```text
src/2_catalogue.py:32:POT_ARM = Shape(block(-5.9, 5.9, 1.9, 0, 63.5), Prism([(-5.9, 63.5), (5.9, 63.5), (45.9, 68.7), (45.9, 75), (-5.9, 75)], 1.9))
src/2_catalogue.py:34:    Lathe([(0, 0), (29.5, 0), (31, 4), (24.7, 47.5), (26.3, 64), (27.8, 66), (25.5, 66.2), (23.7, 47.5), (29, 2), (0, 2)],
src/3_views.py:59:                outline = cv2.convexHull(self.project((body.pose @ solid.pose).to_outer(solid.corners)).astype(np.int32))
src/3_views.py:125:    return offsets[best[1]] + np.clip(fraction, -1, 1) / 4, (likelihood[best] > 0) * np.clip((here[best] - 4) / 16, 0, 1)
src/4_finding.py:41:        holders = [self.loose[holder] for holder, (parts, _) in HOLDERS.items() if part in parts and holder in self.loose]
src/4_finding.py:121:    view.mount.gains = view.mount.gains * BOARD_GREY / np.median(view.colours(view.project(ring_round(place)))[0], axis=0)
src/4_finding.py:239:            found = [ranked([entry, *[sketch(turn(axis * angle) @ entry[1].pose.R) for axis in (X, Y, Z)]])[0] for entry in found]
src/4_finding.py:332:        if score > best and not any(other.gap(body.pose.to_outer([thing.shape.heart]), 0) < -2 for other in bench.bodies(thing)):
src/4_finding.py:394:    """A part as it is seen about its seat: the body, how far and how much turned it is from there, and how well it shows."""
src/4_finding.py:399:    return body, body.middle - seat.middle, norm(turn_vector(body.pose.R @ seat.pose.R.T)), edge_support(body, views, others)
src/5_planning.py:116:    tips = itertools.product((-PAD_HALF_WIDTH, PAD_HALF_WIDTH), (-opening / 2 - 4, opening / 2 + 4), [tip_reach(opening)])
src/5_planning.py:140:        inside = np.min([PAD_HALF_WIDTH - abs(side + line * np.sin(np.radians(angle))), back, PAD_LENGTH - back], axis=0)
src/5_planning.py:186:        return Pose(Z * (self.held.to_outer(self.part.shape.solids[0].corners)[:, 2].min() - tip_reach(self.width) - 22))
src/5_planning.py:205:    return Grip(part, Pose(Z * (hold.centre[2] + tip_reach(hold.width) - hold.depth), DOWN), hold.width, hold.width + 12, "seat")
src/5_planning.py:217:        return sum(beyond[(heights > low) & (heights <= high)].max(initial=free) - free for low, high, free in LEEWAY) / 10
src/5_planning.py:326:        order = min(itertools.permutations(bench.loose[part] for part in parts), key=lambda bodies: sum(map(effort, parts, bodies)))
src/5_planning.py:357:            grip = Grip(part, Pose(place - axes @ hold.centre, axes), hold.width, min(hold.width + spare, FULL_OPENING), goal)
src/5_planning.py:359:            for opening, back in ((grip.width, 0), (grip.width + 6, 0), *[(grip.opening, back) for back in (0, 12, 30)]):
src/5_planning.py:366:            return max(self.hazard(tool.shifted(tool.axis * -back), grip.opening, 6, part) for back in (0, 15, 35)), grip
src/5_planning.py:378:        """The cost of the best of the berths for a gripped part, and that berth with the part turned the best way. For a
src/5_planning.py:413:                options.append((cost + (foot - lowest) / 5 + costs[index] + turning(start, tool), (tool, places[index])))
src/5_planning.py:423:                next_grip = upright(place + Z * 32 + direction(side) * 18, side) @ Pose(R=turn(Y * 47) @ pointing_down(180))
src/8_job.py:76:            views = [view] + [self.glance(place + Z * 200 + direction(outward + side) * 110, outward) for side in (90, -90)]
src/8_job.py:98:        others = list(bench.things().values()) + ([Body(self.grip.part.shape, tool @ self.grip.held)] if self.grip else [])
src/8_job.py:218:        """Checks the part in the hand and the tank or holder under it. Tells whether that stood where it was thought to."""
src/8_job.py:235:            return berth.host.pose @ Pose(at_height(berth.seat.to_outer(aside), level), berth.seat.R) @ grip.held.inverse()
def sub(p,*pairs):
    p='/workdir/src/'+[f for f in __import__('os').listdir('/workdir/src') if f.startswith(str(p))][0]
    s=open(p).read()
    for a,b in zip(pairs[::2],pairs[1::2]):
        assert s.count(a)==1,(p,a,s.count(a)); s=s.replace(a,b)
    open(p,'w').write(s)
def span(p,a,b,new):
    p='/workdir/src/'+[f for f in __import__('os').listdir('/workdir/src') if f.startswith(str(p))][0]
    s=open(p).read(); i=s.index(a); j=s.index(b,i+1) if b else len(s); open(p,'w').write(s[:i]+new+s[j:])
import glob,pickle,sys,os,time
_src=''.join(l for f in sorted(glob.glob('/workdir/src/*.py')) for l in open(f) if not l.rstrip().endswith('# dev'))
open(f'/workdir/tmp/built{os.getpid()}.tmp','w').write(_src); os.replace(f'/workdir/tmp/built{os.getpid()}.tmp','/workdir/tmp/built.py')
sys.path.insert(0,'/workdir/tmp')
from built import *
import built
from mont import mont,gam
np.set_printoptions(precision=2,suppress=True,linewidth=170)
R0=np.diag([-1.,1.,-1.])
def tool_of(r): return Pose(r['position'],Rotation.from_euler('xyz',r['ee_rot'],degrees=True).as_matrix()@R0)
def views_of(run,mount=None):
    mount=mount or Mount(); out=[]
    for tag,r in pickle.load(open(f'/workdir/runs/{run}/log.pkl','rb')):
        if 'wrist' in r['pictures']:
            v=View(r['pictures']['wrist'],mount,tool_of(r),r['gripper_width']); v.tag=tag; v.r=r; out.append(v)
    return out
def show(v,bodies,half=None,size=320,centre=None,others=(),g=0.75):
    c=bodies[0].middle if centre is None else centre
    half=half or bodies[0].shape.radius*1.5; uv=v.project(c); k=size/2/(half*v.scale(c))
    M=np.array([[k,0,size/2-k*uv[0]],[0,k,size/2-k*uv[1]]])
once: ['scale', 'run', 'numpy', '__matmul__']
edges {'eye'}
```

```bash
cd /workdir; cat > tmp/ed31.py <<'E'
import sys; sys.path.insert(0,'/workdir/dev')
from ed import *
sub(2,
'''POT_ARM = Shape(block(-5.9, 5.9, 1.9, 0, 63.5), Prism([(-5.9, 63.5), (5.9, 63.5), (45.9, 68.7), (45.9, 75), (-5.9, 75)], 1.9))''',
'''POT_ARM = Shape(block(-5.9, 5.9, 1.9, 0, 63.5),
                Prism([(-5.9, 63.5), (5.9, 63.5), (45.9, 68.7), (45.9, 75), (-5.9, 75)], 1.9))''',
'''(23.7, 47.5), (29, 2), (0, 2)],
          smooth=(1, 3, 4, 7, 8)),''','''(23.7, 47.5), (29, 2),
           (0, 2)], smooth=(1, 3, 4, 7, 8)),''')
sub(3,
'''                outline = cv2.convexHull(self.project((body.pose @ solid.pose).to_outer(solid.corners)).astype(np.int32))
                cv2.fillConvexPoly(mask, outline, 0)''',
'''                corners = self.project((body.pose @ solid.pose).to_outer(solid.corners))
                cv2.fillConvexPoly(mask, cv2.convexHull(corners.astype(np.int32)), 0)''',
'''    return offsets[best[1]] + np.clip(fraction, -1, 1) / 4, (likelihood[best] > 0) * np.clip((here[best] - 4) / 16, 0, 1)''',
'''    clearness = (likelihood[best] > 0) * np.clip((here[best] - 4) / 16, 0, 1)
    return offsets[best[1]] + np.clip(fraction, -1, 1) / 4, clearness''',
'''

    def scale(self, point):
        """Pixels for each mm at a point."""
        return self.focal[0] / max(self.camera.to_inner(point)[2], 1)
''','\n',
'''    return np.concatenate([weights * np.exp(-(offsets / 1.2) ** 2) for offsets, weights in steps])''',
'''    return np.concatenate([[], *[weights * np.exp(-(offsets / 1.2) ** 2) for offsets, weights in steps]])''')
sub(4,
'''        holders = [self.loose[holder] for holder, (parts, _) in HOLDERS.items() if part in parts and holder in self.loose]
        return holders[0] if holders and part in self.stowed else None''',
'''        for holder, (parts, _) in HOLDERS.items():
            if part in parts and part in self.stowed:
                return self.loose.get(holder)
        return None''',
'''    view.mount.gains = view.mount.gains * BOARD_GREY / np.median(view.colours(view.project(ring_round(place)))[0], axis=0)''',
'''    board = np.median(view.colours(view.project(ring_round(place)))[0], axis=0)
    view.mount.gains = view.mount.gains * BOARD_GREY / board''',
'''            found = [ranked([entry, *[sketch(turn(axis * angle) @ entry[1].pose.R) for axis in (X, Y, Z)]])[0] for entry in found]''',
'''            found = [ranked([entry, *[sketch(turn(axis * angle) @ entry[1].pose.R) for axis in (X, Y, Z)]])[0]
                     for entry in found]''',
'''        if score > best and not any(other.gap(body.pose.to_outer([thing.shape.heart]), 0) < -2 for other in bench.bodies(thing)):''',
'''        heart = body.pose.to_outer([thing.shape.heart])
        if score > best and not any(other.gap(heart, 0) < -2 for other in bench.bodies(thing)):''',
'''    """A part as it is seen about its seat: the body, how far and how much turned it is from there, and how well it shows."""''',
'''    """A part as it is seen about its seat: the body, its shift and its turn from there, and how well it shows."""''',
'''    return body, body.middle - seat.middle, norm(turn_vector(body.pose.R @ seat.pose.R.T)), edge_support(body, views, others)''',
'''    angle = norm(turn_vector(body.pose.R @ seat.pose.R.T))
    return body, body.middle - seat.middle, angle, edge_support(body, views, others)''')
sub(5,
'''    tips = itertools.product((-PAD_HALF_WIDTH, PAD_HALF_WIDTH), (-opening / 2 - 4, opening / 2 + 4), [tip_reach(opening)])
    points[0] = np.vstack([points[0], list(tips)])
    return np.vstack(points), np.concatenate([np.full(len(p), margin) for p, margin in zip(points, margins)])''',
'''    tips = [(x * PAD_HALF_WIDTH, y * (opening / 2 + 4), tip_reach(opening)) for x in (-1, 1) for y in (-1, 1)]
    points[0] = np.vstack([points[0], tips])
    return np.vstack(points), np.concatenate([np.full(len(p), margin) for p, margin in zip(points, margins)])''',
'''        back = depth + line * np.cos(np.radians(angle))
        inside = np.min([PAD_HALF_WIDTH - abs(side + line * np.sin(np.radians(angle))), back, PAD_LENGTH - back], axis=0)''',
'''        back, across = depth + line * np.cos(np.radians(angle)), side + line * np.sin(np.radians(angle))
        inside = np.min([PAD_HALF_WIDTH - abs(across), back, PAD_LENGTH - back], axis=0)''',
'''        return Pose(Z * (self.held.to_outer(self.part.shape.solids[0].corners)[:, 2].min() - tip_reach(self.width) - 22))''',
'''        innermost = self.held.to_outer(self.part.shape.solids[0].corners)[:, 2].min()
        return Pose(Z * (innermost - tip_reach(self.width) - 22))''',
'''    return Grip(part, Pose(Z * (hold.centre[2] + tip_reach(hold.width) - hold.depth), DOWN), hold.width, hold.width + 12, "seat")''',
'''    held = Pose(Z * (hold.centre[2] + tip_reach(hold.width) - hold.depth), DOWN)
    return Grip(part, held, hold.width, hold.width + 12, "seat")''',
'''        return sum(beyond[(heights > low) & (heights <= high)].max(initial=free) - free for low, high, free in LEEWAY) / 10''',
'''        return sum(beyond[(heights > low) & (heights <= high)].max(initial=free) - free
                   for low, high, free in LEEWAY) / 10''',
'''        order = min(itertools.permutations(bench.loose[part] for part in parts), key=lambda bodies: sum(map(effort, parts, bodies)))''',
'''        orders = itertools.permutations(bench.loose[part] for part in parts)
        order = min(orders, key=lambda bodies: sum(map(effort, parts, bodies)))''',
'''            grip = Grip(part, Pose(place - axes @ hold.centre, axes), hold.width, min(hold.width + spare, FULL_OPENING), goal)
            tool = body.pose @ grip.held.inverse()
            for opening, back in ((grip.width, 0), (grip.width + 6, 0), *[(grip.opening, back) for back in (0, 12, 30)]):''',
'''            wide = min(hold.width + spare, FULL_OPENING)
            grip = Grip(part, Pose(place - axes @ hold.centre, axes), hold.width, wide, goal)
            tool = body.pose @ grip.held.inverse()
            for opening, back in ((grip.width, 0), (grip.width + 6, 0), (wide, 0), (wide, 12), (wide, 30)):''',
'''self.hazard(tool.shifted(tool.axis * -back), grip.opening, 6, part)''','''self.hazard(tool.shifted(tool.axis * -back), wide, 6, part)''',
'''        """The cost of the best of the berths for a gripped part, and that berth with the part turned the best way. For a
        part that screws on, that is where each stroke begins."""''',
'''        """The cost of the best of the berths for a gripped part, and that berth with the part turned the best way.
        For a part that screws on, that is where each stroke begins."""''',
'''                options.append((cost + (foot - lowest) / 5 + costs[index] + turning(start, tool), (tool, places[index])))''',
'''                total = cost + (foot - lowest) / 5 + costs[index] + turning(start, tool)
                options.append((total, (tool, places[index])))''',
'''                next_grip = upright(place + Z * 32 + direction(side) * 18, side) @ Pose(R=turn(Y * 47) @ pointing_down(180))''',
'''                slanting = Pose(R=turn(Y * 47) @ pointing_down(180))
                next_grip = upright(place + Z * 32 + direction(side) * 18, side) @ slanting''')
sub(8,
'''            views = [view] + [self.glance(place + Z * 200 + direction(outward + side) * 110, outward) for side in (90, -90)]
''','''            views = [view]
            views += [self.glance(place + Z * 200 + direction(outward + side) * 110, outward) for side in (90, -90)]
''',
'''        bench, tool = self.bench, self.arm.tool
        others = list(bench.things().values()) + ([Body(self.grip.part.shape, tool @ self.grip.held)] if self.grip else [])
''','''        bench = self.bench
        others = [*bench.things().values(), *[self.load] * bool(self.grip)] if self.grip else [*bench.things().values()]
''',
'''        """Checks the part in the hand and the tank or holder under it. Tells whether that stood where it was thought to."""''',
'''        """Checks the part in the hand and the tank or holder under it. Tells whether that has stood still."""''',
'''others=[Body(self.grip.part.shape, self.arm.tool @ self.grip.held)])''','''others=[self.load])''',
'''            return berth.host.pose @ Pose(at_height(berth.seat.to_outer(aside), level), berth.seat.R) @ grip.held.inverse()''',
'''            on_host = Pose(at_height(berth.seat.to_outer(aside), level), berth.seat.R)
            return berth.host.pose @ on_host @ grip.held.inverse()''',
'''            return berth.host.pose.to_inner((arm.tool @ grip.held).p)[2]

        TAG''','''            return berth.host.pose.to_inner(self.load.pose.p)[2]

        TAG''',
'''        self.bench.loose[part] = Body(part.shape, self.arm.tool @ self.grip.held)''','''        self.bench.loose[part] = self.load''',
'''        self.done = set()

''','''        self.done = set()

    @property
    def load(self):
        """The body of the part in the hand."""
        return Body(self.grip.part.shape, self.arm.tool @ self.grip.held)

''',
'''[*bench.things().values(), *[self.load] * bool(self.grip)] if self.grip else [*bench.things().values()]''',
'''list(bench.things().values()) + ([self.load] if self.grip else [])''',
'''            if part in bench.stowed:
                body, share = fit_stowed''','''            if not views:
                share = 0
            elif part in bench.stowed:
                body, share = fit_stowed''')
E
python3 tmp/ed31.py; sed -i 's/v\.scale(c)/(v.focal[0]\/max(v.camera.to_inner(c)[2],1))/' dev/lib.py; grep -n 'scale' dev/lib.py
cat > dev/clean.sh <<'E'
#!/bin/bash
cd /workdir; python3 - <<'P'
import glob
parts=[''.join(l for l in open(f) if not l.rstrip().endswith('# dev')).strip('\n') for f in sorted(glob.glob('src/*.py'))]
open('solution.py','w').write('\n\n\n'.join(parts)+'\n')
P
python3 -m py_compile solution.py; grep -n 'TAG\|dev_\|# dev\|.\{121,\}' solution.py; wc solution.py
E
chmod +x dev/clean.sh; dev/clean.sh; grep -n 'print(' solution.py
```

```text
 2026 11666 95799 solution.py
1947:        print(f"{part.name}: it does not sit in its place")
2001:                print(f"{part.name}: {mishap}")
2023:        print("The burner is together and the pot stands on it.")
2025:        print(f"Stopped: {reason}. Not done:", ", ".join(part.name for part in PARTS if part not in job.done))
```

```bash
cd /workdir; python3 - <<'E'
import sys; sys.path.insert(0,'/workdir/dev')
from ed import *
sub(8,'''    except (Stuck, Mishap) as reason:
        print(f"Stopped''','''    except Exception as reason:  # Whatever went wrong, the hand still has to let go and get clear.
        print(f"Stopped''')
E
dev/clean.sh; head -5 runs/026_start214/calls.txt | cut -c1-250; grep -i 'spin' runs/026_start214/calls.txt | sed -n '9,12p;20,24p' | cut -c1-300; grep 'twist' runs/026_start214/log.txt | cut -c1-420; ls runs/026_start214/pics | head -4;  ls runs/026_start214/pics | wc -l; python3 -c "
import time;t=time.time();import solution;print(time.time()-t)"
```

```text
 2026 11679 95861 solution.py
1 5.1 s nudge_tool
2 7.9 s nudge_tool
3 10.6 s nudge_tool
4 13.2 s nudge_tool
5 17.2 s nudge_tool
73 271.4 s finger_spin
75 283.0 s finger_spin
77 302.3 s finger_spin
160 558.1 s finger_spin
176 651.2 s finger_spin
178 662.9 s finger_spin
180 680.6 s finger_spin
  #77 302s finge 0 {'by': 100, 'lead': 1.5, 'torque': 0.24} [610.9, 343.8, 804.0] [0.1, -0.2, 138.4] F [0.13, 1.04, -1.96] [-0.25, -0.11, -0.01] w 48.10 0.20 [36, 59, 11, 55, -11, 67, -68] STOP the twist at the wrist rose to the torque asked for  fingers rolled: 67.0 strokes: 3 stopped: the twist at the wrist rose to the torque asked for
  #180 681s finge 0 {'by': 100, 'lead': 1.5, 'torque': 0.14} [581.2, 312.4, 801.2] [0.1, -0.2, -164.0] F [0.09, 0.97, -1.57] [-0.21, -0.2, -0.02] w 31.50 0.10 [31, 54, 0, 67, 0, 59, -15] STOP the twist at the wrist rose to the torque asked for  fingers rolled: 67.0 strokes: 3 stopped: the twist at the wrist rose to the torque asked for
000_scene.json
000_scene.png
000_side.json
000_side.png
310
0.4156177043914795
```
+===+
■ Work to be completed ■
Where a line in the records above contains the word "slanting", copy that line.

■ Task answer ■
'''                slanting = Pose(R=turn(Y * 47) @ pointing_down(180))
                next_grip = upright(place + Z * 32 + direction(side) * 18, side) @ slanting''')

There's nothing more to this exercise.